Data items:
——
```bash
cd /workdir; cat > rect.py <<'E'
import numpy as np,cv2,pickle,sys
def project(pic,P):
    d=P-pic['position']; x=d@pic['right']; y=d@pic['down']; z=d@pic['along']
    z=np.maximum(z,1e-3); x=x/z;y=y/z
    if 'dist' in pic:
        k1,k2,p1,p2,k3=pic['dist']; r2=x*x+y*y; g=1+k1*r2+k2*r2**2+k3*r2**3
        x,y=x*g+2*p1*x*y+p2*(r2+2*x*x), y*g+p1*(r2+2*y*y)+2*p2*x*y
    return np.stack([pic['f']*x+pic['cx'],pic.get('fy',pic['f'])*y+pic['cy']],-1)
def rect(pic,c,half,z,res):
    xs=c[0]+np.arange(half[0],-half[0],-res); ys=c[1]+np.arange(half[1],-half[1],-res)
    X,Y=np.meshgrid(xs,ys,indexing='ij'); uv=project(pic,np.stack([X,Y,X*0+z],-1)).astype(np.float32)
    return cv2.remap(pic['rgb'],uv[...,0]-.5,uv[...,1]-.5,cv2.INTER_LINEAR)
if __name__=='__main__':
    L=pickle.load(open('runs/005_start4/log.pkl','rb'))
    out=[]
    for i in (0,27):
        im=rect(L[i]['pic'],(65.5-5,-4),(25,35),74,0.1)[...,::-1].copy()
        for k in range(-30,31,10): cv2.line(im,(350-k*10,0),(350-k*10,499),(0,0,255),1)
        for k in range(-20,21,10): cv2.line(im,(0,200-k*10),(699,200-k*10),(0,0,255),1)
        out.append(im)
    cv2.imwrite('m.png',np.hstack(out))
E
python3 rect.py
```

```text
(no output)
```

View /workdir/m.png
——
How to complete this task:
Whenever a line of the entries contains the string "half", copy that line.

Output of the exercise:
def rect(pic,c,half,z,res):
    xs=c[0]+np.arange(half[0],-half[0],-res); ys=c[1]+np.arange(half[1],-half[1],-res)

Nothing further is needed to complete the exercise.